Il ruolo nel Parco Nazionale del Pollino

Incorporato nel territorio del Parco Nazionale del Pollino, San Paolo Albanese oggi rappresenta una risorsa culturale di inestimabile valore. La minoranza etnico-linguistica arbëreshe è considerata un elemento di grande rilevanza culturale all’interno dell’area protetta più grande d’Europa, paragonabile alla rarità botanica del pino loricato.

Eredità vivente

Le fondamenta della cultura arbëreshe, come il concetto di “besa” – il rispetto degli impegni presi che supera anche la morte – sono testimoni della profonda moralità e dell’integrità della comunità. Questi valori sono celebrati in leggende locali e rafforzati attraverso le narrazioni letterarie moderne, come il romanzo di Ismail Kadarè “Chi ha riportato Doruntina?”.

La tradizione oggi

Oggi, San Paolo Albanese continua a essere un simbolo vivente delle tradizioni arbëreshe. La comunità, pur essendo una delle più piccole minoranze etniche in Italia, mantiene viva la propria eredità attraverso l’uso quotidiano della lingua arbëreshe, la pratica del rito greco-bizantino e la celebrazione di feste popolari.
Le donne del villaggio, alcune delle quali indossano ancora l’abito tradizionale, rappresentano un collegamento visibile e tangibile con il passato.

Cosa vedere a San Paolo Albanese

  • Il Museo Etnico Arbëreshë: Qui i visitatori possono immergersi nella storia e nelle tradizioni degli Arbëreshë attraverso costumi, strumenti musicali e fotografie antiche.
  • La Chiesa di San Rocco: Costruita nel XVII secolo, riflette lo stile bizantino e ospita icone e manufatti che testimoniano la profonda fede ortodossa del paese.
  • Il Centro storico: Passeggiare tra le stradine strette del borgo offre un tuffo nel passato, con le sue case in pietra che raccontano storie di secoli.

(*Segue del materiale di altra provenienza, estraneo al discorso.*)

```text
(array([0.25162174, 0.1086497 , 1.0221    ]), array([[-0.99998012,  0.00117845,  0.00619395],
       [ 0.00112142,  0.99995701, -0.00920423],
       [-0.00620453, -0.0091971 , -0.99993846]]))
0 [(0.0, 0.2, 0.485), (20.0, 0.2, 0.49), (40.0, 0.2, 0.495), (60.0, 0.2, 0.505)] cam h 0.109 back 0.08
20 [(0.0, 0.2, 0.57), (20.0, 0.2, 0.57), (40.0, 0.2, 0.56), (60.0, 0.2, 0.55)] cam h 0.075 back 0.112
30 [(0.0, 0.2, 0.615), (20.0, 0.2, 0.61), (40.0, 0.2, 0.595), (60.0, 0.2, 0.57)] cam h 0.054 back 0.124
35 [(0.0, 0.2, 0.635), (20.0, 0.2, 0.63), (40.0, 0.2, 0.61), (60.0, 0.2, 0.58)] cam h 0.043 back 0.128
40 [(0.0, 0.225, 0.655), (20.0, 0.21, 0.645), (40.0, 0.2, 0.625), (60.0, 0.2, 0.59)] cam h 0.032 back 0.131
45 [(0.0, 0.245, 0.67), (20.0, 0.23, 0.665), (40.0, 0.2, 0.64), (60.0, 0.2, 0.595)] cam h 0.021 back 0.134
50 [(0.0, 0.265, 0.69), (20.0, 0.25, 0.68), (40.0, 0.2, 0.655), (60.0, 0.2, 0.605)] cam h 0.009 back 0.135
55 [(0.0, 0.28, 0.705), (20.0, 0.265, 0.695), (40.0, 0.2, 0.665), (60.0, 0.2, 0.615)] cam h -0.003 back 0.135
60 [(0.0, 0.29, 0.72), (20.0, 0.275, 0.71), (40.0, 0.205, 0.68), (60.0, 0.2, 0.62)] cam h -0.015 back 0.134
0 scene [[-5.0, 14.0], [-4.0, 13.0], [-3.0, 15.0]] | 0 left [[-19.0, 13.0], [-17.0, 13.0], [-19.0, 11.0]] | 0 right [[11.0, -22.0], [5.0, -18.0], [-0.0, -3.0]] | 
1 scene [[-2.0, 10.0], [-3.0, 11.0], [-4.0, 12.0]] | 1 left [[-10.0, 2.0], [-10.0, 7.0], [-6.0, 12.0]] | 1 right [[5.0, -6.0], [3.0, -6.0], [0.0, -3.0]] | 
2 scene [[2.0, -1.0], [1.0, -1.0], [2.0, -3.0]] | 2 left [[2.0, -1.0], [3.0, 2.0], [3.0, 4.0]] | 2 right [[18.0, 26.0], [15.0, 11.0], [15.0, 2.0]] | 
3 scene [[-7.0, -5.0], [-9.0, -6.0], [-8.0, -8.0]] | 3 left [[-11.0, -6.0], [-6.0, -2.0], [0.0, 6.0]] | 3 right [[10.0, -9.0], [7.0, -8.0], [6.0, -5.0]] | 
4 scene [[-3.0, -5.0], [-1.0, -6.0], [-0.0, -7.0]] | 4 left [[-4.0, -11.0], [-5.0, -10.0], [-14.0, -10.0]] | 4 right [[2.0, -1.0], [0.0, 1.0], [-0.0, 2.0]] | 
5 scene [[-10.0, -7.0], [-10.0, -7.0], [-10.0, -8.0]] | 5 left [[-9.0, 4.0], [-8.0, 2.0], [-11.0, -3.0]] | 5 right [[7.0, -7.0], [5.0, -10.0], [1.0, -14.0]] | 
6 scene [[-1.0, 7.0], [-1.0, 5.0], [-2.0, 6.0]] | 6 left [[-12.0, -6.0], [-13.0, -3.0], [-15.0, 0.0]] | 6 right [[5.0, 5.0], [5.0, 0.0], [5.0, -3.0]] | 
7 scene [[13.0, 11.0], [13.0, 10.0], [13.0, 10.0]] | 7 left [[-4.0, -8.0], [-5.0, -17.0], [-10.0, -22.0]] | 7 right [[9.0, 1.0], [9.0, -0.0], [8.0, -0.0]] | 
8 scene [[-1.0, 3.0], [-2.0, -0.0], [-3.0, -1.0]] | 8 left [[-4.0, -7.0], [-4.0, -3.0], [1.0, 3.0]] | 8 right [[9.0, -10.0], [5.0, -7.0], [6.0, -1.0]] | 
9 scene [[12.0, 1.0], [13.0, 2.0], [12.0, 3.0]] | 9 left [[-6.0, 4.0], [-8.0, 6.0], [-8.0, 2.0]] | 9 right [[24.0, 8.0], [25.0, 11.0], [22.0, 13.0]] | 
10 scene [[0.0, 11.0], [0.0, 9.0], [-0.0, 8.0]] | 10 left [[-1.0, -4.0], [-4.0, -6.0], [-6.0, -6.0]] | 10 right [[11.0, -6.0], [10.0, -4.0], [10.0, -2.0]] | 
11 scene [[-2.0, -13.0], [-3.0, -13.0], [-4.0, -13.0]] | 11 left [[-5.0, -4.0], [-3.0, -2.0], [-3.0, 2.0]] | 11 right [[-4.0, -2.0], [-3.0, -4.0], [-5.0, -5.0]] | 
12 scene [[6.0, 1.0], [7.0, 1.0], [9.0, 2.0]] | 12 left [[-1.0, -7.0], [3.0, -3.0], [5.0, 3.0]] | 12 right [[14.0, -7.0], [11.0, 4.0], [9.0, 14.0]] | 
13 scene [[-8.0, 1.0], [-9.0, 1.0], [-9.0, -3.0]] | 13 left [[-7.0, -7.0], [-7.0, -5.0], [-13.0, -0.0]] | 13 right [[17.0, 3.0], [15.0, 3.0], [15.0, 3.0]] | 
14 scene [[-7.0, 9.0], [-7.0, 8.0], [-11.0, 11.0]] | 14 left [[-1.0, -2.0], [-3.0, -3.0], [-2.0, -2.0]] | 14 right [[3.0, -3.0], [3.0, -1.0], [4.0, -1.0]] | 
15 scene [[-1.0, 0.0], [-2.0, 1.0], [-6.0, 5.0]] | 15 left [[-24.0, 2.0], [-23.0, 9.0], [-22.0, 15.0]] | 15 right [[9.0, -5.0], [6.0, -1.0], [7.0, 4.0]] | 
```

Cosa visitare vicino a San Paolo Albanese

  • Castelluccio Inferiore e Castelluccio Superiore: Due incantevoli paesi vicini, anch’essi con forti influenze Arbëreshë.
  • Il Parco Nazionale del Pollino: Offre possibilità di escursioni, trekking e attività all’aria aperta in uno degli ambienti naturali più suggestivi d’Italia.
  • Senise: Famoso per il suo peperone IGP, è un luogo ideale per gli amanti della gastronomia lucana.

Mappa di San Paolo Albanese

Come raggiungere San Paolo Albanese in auto

Il borgo è raggiungibile in auto tramite la SS 653 della Valle del Sinni, che collega la costa ionica con l’entroterra lucano. Da Potenza, prendere la SS 92 fino ad innestarsi sulla SS 653 in direzione nord, seguendo le indicazioni per San Paolo Albanese.

Cosa mangiare a San Paolo Albanese

La cucina di San Paolo Albanese riflette la fusione tra le tradizioni culinarie albanesi e lucane. Non si può lasciare il paese senza aver provato piatti come:

  • Pasta fatta in casa con sugo di capra: un piatto ricco e saporito che unisce ingredienti locali a tecniche arbëreshë.
  • Dolci albanesi: come il “kadaif” e il “baklava”, che deliziano per la loro dolcezza e complessità di sapori.